I've got the files available on one of my servers, http://diveintopython-cached.muellerware.org/, which I'll leave up until my hosting provider kills me - each access to the page from an enabled browser will download the whole book (if it's not already been downloaded). Presumably this might work on other WebKit-based browsers, like the one on an Android device, or the Palm Pre.

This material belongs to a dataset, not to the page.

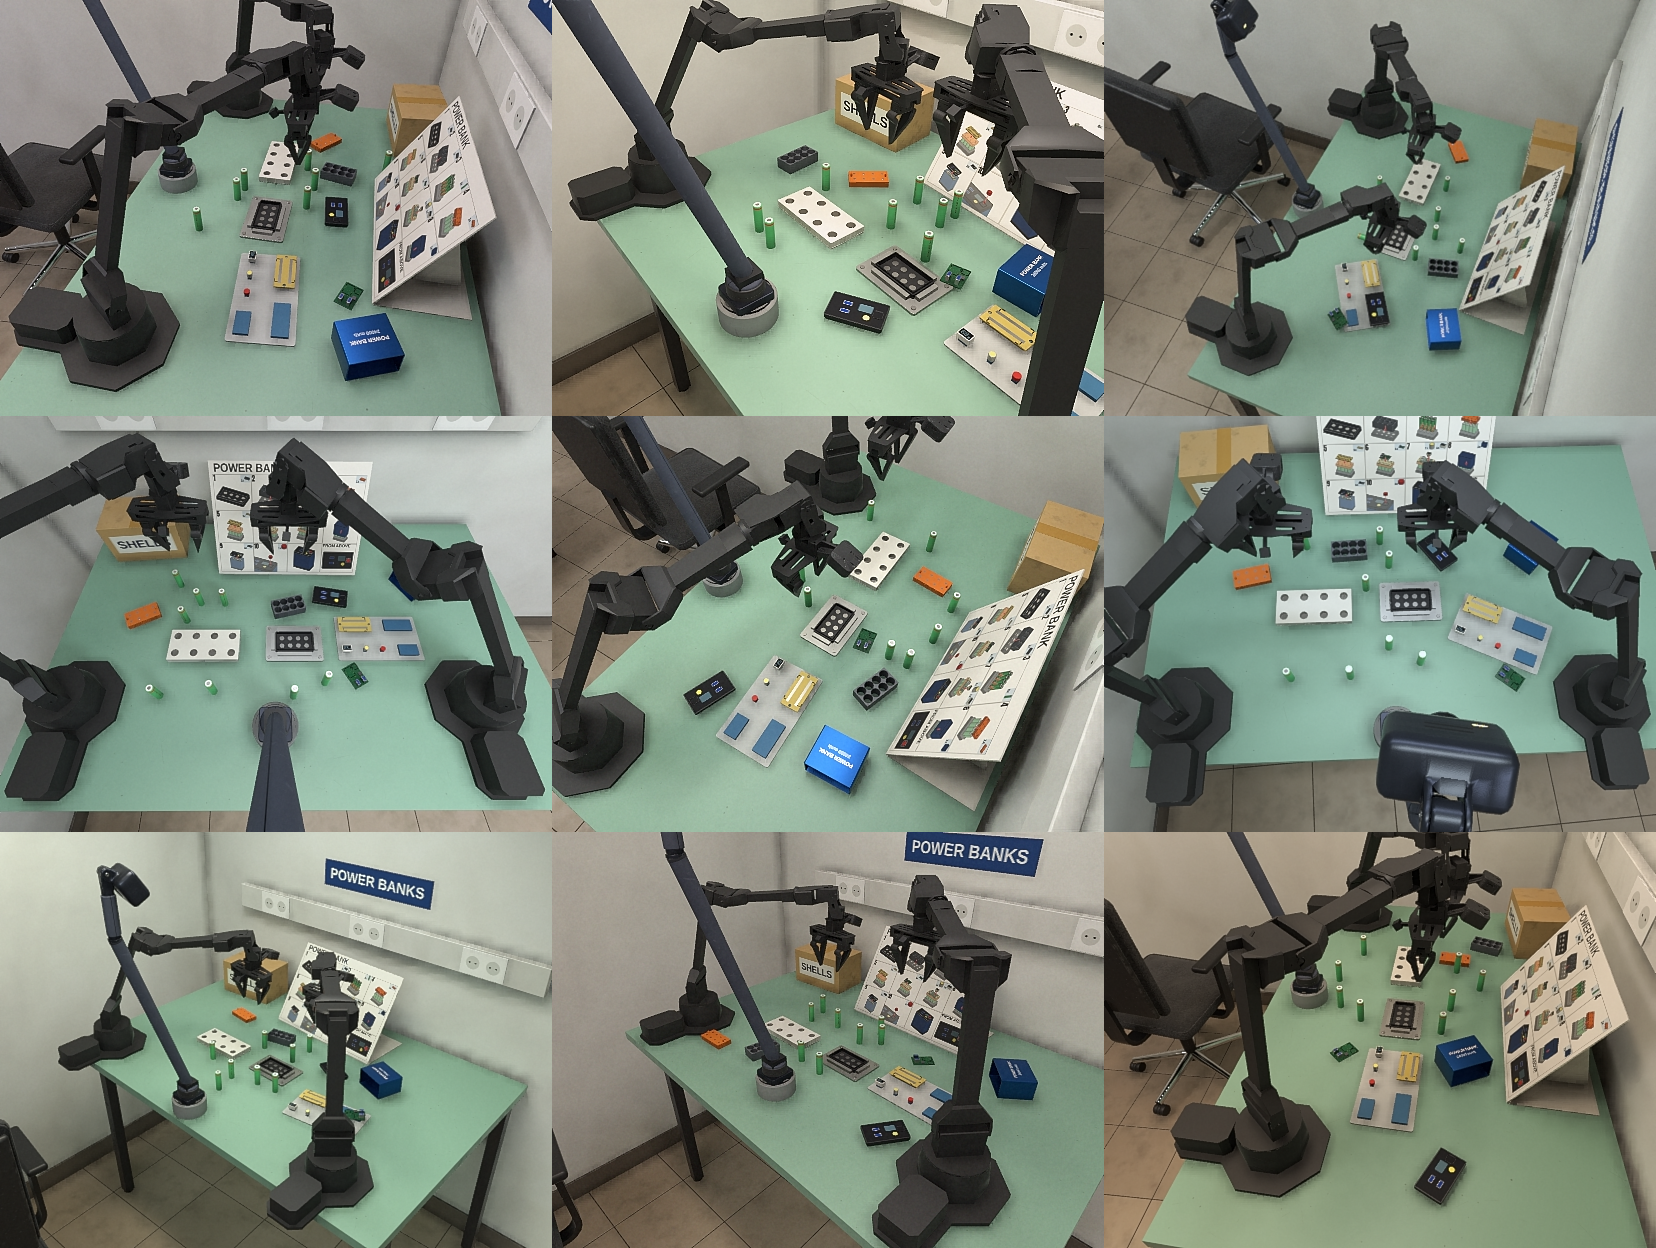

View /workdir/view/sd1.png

On the iPhone or iPod Touch, after displaying the initial page, add a bookmark by clicking the + button, and then the "Add to Home Screen" button. Remember to wait 30 seconds or so after the initial page load before doing this, to make sure all the content gets downloaded. This will add the book as a new "app" on the main application screen. I've also done the appropriate horkiness to get the cover of Mark's book to show up as the application icon.

questions

This experience raises a number of questions regarding the HTML5 Offline Application Cache support:

  • How much space does the browser set aside for this cache? I assume there's a fixed upper limit for the cache, but does it compete with all other browser caching? Or is there a per-site or per-url cache limit?

  • How can I be informed when my cache content is thrown out of the cache? Is the entire set of files listed in the manifest thrown out atomically?

  • Is there enough functionality in the existing and proposed APIs to make reliable use of this capability?

I'm left wondering if it wouldn't just be better off to provide a full-function JavaScript API to the cache in general, although clearly this could be done as well as this declarative approach. My fear is the declarative approach might take you 80% of the way there, but leave out critical capability in that missing 20%.

More experimentation required. Have at it.

Or maybe this is just simple abuse of the capability. Instead of caching web sites, you could certainly get more control by having all the book content stored in a client-side SQL database, and then build an HTML application to navigate through it. It's just a lot more work.